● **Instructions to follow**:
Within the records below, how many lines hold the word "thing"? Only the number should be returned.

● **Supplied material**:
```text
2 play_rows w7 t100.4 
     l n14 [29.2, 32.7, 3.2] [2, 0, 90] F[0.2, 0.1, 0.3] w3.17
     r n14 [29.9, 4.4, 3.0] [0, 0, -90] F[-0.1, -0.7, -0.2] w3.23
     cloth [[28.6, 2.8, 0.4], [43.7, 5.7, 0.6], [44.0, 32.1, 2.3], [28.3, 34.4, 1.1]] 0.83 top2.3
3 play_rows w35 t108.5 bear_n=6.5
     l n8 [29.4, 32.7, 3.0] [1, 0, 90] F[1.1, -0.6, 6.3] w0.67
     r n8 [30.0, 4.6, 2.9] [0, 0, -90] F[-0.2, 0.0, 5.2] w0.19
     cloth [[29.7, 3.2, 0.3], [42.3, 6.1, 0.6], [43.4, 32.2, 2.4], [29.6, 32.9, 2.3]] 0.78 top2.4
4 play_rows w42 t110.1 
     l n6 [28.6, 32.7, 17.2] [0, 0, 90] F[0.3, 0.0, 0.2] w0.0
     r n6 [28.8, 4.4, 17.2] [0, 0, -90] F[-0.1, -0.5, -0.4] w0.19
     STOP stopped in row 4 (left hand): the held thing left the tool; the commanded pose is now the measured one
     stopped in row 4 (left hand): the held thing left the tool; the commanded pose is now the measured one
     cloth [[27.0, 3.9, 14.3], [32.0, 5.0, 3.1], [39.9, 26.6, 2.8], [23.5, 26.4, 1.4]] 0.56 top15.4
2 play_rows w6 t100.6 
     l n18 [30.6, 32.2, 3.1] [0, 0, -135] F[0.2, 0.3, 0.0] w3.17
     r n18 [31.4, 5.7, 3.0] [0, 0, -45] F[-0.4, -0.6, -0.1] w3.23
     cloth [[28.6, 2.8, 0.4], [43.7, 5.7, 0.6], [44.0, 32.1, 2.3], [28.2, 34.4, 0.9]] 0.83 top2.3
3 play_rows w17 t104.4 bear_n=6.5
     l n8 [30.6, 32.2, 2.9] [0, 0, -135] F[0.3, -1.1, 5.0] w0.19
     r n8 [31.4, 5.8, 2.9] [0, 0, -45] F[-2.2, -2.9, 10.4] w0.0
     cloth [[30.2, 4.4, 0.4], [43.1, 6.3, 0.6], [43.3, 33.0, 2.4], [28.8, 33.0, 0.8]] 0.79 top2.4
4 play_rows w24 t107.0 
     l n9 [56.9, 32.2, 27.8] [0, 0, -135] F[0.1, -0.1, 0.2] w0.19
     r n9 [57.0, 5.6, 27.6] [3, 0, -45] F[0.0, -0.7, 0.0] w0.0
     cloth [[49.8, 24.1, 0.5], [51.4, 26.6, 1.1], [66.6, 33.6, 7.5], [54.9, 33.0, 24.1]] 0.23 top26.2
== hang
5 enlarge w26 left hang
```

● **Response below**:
2